The following restrictive covenants are to run with the land and shall be binding upon all parties and all persons claiming under them until January 1, 2000, at which time said covenants shall be automatically extended for successive periods of ten (10) years unless changed by a vote of the majority of the then-owners of the lots covered by these restrictive covenants.
(1) The real estate shall be used for residential purposes only. Only a single-family dwelling may be erected on the real estate. The dwelling must have an attached garage of sufficient size for a minimum of two (2) cars and a minimum width of twenty-four (24) feet.
* * *
(4) No structure shall be erected or placed on the real estate other than the dwelling above referred to.
* * *
(18) These restrictions may be modified and exception made thereto, if 80% of the owners of similarly-situated land and the grantor, should he own adjacent land, even though unrestricted, so agree.

In 1983, the Smiths conveyed another lot by Warranty Deed, which contained the same restrictive covenants, to William and Crystal Stuckey. Thereafter, the Smiths continued to sell portions of the remaining property in a piecemeal manner. They sold parts of the property that fronted on Spaeth and Reservoir Roads, in addition to other property that did not front those roads. But all property sold that fronted on Spaeth and Reservoir Roads contained the same or similar restrictive covenants as those which appear in King's and the Stuckeys' Deeds.

In 1993, the Smiths sold the remaining three lots that fronted on Spaeth and Reservoir Roads. However, instead of selling the lots in the same piecemeal fashion, the Smiths platted those lots together as the Don Smith Subdivision. They did this to comply with Franklin County's Unified Zoning Ordinance. The Plat of the Don Smith Subdivision contains substantially the same restrictive covenants as those which appear in King's and the Stuckeys' Deeds, including the covenant that "No structure shall be erected or placed on the real estate other than the dwelling above referred to." That Plat was recorded in June 1993. Both King's and the Stuckeys' lots abut lots in the Don Smith Subdivision and appear on the Plat. However, King's and the Stuckeys' lots are not part of the Don Smith Subdivision.

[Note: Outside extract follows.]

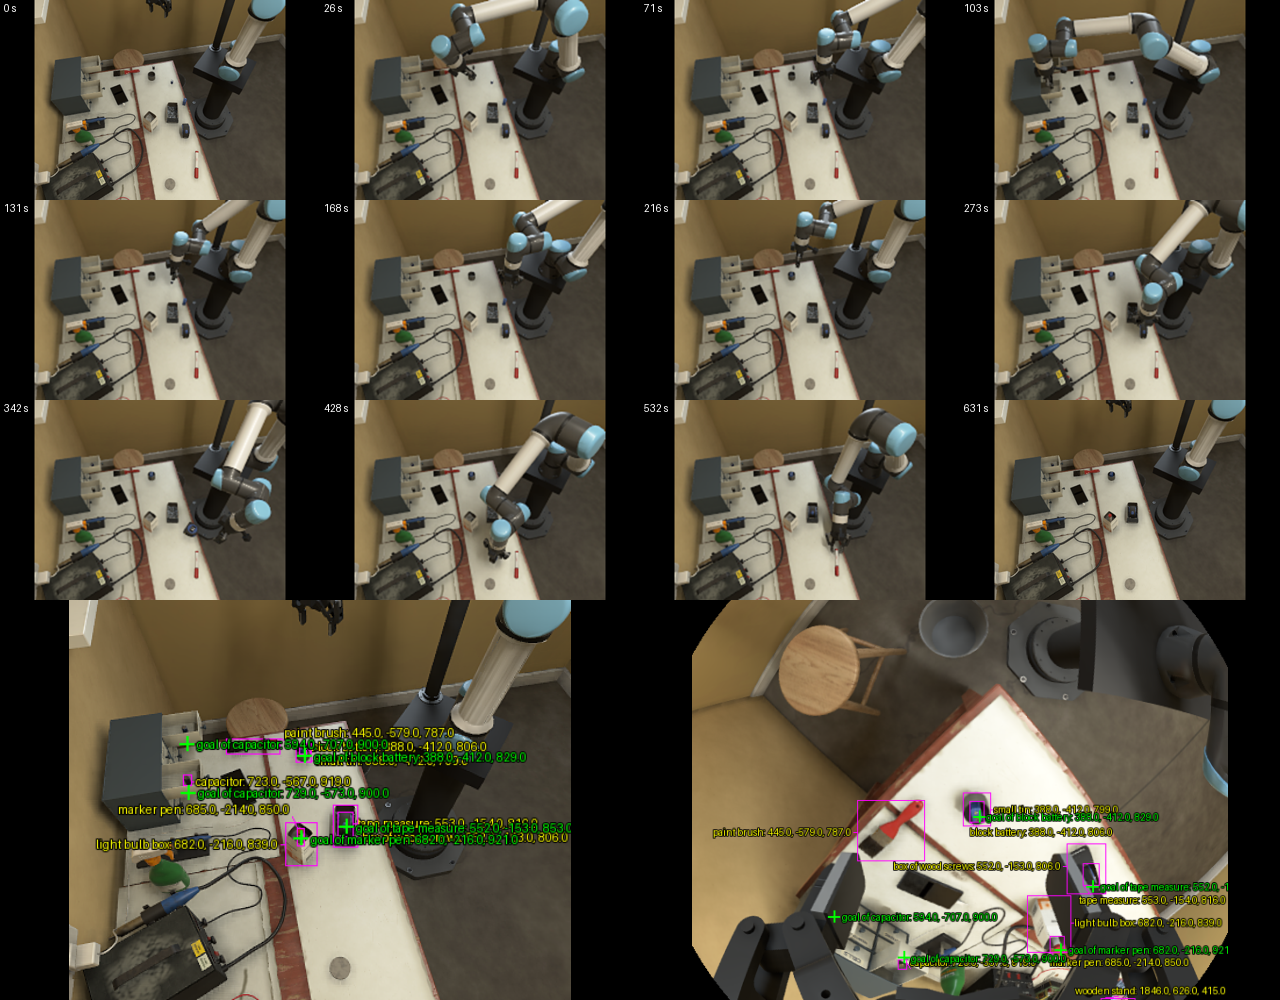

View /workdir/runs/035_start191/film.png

In 1995, the Smiths sold Tract # 2 of the Don Smith Subdivision to Jennifer Ebrens, who at that time was known as Jennifer Weileman.2 The Warranty Deed, recorded in February 1995, described the conveyed real estate in part as, "Tract Number Two (2) in Don Smith Subdivision, ... and subject to the Restrictive Covenants as recorded in Plat Book B page 226-227, Slide No. 187, on June 10, 1993, as appears in the records in the office of the Recorder of Franklin County, Indiana." The Stuckeys' lot is immediately west of the Ebrens' lot, and the southeasterly portion of King's lot abuts the north property line of the Ebrens' lot.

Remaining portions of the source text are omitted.